Dans son roman Mourir, A. Schnitzler raconte cette dernière année de vie de Félix, atteint d’une maladie qui n’est jamais réellement explicitée et de l’évolution de la relation de ce couple que forment Marie et Félix, de leurs sentiments avec en toile de fond ces interrogations : Comment continuer à vivre et à investir le temps présent pour chacun d’eux en sachant qu’il ne reste plus qu’un an à vivre à Félix ?
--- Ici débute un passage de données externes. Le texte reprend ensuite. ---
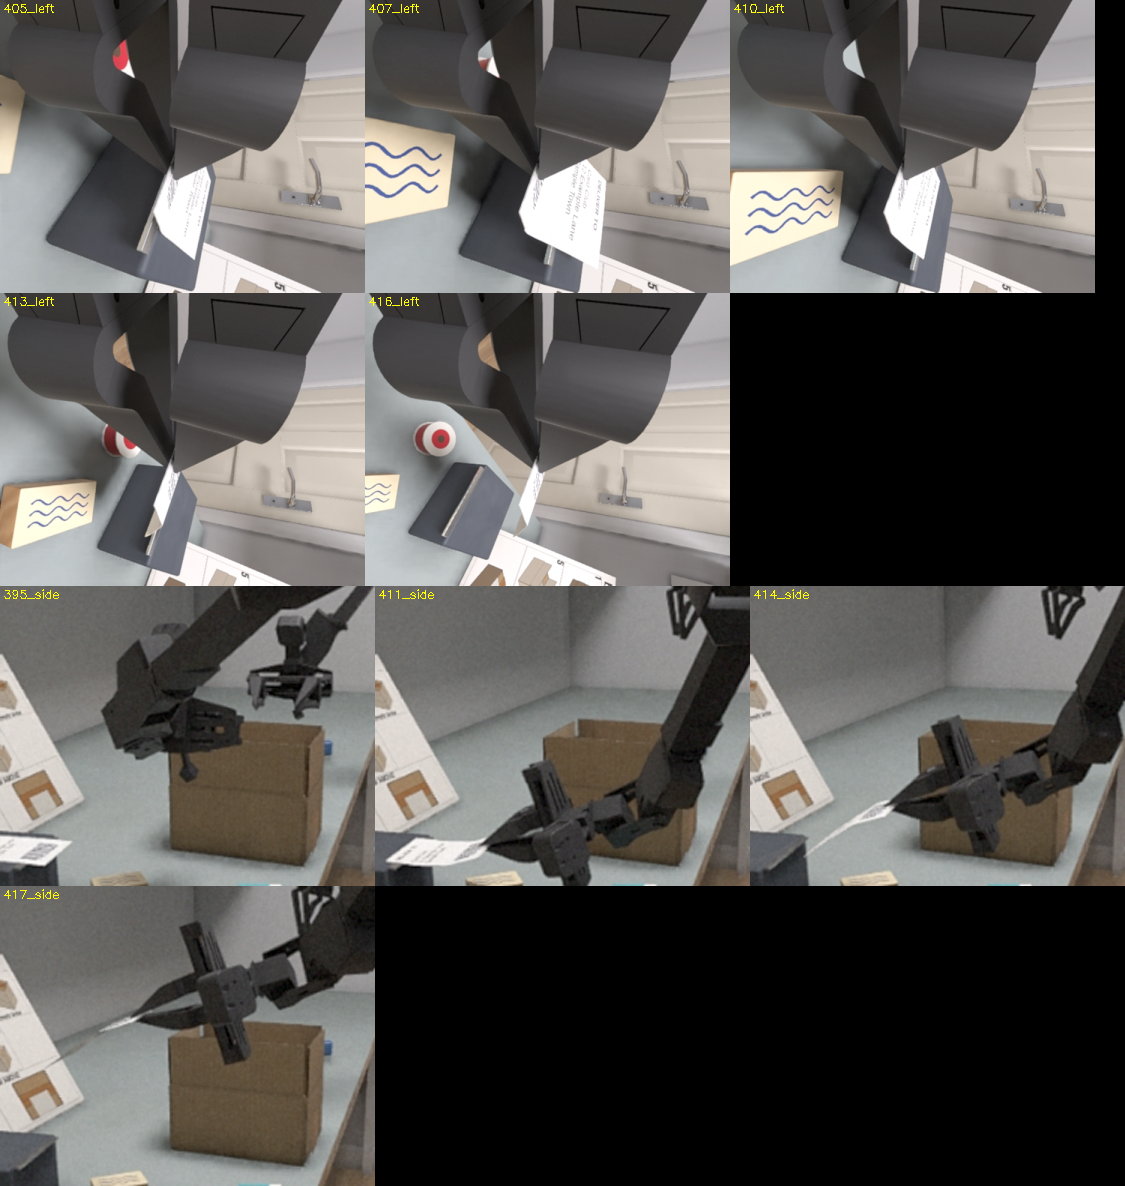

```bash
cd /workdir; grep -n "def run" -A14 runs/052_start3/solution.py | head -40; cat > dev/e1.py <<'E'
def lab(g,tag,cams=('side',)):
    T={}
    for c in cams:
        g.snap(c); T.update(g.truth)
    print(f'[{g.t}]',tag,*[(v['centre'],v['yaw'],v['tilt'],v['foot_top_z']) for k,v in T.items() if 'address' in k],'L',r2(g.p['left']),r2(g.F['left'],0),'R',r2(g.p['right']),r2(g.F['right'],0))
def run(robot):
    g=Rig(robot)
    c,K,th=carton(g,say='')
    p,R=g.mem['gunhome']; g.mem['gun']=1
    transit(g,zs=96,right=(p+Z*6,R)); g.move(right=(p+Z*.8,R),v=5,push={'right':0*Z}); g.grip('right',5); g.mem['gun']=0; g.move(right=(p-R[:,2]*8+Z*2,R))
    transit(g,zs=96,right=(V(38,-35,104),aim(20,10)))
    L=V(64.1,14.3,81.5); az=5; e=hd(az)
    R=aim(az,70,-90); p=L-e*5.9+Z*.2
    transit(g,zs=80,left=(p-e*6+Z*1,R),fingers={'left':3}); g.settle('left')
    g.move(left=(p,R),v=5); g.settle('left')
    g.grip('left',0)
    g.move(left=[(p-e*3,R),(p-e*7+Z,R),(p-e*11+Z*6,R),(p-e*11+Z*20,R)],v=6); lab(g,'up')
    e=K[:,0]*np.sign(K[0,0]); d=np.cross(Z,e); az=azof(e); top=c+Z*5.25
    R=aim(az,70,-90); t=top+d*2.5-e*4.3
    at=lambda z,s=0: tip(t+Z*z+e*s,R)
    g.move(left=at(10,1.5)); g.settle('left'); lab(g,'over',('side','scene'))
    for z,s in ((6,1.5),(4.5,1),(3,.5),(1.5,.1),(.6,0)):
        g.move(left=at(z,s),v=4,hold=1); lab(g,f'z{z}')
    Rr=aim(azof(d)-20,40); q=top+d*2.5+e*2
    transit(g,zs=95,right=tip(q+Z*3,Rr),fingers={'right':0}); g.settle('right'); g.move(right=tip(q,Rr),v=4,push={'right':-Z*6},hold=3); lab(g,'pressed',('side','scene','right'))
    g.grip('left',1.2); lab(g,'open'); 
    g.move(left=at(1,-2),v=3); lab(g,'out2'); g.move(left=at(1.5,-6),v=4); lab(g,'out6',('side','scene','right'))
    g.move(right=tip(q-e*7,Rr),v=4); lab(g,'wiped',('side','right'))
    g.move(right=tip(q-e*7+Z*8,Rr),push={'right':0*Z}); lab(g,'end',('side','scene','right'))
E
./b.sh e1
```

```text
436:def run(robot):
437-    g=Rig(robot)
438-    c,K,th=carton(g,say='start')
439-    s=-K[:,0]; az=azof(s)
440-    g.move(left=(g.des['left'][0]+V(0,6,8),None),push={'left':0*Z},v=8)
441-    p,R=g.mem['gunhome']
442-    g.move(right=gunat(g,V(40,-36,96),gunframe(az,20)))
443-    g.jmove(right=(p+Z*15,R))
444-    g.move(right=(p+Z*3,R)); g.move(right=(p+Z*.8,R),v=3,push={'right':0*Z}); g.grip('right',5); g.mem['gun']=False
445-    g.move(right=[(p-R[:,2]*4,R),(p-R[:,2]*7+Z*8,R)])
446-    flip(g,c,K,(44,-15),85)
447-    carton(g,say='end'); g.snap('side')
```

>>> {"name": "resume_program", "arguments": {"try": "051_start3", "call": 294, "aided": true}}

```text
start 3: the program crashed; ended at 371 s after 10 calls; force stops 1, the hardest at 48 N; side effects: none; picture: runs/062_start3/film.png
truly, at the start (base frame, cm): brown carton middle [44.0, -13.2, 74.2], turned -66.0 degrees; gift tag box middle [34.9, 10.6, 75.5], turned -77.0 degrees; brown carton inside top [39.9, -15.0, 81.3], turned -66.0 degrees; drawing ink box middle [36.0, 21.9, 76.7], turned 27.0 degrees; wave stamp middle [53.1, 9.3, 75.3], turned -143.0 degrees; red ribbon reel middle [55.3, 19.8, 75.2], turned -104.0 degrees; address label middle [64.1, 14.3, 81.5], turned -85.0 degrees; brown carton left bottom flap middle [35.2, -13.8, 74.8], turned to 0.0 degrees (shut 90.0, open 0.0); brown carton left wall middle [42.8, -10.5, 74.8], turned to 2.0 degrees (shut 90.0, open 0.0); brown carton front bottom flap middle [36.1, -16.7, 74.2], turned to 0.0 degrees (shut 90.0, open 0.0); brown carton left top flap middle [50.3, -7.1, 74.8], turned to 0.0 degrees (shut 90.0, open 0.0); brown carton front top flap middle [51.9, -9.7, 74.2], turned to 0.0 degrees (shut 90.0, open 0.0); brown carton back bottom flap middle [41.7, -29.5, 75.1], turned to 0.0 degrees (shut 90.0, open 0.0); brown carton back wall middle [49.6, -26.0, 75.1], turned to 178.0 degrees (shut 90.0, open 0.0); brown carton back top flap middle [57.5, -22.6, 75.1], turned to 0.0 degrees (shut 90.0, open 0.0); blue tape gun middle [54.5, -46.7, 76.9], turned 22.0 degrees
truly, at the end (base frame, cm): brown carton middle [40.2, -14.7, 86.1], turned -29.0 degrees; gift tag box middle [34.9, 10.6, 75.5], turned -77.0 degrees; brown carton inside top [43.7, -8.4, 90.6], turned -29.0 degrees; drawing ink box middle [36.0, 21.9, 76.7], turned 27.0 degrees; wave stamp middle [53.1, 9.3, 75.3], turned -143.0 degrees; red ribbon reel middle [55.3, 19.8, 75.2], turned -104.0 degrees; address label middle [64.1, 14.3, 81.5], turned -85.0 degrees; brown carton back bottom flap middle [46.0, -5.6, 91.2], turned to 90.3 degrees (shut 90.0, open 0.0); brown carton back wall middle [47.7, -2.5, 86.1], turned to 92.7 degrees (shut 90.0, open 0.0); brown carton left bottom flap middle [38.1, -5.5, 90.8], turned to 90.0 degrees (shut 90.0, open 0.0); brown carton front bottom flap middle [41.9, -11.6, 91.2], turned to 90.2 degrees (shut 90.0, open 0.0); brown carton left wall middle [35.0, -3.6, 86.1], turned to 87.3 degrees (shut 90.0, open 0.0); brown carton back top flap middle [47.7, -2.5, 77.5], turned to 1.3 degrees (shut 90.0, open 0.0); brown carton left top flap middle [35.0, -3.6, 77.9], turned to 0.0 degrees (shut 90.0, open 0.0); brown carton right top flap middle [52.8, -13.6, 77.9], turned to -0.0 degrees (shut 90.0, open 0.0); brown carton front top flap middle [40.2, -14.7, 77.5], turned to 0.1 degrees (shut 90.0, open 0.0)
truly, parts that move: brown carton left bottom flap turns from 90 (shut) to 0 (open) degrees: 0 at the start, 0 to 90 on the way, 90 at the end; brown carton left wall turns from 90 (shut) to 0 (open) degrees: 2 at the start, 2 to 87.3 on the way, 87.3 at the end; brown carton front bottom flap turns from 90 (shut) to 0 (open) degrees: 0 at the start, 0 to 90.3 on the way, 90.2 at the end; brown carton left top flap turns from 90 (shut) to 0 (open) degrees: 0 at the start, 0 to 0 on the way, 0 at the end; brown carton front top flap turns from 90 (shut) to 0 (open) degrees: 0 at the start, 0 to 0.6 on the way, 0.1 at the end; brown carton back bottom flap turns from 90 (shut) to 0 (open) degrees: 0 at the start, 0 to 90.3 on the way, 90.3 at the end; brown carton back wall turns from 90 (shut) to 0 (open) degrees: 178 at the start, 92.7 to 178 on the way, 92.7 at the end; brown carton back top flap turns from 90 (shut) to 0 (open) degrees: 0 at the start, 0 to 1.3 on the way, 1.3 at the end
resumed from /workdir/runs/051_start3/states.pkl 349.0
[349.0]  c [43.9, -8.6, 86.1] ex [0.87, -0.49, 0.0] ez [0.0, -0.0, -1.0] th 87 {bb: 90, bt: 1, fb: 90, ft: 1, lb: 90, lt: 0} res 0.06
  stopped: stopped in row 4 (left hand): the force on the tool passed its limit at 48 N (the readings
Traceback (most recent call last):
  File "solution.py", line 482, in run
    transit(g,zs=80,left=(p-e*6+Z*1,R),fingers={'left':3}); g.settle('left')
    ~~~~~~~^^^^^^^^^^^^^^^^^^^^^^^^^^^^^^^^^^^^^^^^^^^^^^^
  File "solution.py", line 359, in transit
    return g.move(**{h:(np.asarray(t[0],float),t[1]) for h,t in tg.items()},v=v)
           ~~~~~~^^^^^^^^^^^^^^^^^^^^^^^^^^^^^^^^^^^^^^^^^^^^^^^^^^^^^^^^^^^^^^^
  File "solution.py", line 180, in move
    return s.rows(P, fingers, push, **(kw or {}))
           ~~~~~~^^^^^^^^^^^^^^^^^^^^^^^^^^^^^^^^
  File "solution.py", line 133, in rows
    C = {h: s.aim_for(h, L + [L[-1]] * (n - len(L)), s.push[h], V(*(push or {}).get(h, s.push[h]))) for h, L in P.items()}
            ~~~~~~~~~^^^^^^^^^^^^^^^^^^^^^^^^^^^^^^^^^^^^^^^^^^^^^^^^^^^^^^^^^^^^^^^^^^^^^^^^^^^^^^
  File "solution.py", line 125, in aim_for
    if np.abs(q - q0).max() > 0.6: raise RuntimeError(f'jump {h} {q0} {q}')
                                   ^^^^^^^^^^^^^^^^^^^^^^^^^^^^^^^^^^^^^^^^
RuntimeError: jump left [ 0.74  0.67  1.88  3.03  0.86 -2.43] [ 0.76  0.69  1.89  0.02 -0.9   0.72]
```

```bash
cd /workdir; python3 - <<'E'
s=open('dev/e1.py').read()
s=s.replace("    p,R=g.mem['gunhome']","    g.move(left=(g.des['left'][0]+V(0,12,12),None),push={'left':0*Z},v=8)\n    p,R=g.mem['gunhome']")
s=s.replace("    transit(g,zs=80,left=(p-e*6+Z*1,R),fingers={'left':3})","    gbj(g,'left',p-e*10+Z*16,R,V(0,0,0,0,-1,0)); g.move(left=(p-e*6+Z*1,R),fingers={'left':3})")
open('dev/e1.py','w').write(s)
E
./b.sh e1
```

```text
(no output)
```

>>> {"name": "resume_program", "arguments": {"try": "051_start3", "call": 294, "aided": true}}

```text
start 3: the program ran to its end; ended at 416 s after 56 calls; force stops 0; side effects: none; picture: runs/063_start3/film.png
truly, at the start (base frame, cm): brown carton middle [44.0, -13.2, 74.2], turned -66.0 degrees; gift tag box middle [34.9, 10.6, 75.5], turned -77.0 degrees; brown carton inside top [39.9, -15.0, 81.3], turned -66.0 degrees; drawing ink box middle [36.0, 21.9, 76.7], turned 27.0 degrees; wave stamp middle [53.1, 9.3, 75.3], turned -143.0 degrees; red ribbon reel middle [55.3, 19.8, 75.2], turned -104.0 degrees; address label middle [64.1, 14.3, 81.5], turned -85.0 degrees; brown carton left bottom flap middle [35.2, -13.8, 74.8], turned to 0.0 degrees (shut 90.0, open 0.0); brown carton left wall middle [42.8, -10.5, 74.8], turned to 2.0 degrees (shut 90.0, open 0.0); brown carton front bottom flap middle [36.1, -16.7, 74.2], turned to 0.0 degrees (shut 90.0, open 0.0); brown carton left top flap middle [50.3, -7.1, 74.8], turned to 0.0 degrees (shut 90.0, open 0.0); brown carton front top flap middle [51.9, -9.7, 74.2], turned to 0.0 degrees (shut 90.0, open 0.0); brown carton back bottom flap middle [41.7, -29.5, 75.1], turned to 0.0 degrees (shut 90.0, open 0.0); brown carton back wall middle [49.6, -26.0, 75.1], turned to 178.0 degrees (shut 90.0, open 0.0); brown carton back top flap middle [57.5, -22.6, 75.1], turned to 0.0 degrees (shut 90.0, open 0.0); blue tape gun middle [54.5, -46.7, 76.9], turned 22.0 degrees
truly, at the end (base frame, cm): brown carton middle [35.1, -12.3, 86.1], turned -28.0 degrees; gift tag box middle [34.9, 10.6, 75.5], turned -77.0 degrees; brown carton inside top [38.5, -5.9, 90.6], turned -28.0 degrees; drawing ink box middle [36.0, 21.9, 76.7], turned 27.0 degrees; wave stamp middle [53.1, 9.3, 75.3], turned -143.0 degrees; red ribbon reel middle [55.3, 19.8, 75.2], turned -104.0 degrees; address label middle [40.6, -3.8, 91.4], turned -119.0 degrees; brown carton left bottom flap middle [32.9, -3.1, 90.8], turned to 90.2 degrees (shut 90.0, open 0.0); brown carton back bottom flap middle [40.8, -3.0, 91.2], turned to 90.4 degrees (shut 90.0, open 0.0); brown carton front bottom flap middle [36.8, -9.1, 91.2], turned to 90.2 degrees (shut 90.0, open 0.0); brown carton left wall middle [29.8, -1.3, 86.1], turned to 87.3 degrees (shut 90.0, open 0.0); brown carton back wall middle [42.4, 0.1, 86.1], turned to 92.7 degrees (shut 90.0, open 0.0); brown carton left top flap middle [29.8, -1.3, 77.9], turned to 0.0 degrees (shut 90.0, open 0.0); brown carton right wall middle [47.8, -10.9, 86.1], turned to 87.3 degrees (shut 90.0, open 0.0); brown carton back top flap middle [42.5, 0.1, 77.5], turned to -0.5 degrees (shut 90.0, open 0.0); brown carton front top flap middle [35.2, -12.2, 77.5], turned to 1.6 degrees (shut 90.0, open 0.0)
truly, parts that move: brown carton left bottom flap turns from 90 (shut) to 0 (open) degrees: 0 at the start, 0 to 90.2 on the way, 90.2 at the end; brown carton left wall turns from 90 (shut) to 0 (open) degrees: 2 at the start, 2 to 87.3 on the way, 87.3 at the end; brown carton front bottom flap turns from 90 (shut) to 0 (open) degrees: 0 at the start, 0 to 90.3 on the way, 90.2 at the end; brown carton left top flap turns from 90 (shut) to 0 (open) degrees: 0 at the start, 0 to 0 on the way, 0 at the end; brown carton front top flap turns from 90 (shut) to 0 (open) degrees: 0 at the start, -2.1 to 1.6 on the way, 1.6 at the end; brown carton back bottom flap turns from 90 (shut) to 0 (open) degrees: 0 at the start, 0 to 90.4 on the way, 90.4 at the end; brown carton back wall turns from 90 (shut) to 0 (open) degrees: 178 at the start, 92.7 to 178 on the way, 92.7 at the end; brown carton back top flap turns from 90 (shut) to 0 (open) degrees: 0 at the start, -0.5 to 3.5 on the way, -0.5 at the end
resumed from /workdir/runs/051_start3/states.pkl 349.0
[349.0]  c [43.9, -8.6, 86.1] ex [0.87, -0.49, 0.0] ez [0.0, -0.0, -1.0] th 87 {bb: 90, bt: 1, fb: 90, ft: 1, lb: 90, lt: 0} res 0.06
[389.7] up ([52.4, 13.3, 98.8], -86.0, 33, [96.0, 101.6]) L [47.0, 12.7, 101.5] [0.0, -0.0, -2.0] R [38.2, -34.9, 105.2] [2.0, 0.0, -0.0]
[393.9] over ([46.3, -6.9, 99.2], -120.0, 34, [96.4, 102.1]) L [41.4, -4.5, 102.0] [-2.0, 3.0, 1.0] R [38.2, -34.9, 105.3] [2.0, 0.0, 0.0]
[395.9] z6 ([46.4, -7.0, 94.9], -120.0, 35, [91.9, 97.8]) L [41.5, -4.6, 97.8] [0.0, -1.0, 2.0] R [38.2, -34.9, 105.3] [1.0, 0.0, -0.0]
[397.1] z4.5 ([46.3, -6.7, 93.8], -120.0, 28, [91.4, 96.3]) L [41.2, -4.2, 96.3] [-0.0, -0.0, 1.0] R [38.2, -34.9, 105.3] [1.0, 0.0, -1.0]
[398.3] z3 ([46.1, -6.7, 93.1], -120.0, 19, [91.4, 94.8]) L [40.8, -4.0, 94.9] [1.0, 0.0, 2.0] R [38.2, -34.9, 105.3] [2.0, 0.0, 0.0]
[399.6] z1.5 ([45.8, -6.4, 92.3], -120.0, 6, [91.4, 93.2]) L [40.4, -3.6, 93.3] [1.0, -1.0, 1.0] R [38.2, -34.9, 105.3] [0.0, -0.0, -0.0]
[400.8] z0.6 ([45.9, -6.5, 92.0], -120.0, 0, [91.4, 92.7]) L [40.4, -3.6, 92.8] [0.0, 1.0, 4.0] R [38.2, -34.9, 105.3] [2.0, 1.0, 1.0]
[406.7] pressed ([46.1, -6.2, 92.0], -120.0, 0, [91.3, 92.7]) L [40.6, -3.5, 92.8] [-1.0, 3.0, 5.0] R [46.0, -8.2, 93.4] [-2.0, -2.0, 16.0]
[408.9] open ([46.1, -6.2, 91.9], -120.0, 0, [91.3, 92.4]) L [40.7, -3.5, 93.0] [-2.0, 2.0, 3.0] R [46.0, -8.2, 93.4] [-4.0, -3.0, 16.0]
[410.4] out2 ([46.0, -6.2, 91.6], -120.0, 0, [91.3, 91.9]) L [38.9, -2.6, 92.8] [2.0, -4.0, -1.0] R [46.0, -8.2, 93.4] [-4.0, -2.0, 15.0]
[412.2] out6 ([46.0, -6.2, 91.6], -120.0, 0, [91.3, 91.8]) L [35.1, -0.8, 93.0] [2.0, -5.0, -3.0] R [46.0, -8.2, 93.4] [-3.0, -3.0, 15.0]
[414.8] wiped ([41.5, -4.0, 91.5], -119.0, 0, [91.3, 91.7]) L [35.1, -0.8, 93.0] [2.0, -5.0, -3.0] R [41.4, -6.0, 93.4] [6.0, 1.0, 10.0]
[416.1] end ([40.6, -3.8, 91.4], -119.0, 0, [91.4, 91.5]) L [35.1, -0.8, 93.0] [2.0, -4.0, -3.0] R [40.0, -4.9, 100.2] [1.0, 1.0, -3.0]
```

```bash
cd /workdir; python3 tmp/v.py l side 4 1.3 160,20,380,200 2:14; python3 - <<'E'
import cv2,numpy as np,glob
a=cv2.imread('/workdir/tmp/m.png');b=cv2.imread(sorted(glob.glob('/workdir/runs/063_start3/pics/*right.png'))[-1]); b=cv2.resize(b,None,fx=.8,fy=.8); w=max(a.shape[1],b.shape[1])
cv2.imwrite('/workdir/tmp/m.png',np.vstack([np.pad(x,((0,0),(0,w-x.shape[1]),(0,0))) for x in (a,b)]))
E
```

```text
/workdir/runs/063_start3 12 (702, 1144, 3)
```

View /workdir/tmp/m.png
Si dans les premiers temps Félix et Marie goûtèrent « à une paix merveilleuse dont ils avaient peine à prendre conscience », ne se souciant que d’eux-mêmes et profitant de la touffeur qui les enveloppait, cela ne fut que de courte durée. L’état de Félix s’aggrava rapidement. Des crises de suffocation de plus en plus nombreuses l’obligeront de plus en plus à rester alité et le laisseront très faible. Les traits de son visage seront de plus en plus creusés, sa peau flétrie, blafarde, sa bouche sèche, son odeur douceâtre écœurante. Des gémissements affreux s’échapperont de sa gorge. Il deviendra tout aussi hâtivement dans l’incapacité de se déplacer et de s’habiller seul. Des hémorragies apparaîtront au fil du temps laissant Félix sans force. Son moral oscillera entre espoir et désespoir. Là où les symptômes de la maladie se feront le moins ressentir, Félix s’imaginera une guérison possible. Il lui paraîtra alors incompréhensible qu’il pût être malade. Il n’y croit pas/plus. La peur de la mort le quitte. Il se sent léger. Il est persuadé qu’il est de ceux qui guérissent. Il veut vivre aussi bien que possible ce « lambeau de vie ». À l’inverse, dans les jours les plus sombres, Félix se sent assailli par le doute, la désillusion et des peurs ancestrales s’emparent de lui. Il devient irritable, acerbe, haineux à l’égard de ceux qui seront encore jeunes et vivants quand lui ne sera plus là, qui riront quand lui ne pourra plus rire, ni pleurer. Il préfère renoncer à une année de vie plutôt que vivre dans l’angoisse et la détresse du lendemain, que d’infliger une lente dégradation à Marie. Il pense au suicide. Marie, à ses côtés, est prise quant à elle de sentiments contradictoires face à la dégradation de l’état de Félix, entre dévotion, pitié, fuite et souhait de mort. Elle culpabilise. Elle a honte d’aimer la vie, d’éprouver du plaisir lors de ses sorties ; honte de ne plus supporter cette lente agonie qui n’en finit plus alors que Félix devient lui-même de plus en plus égoïste. Bien qu’elle ne puisse alors envisager sa vie sans Félix et songe mourir avec lui au début, « j’ai vécu avec toi, je mourrai avec toi » lui dit-elle, son désir de vivre, de s’évader, de sortir se fait paradoxalement plus ardent au fil des jours tandis que Félix s’affaiblit de jour en jour. La fin sera tragique. Félix décédera seul alors que Marie, l’aimante dévouée, s’est absentée après qu’il l’a agressée physiquement et lui a demandé de mourir avec lui, de tenir sa promesse.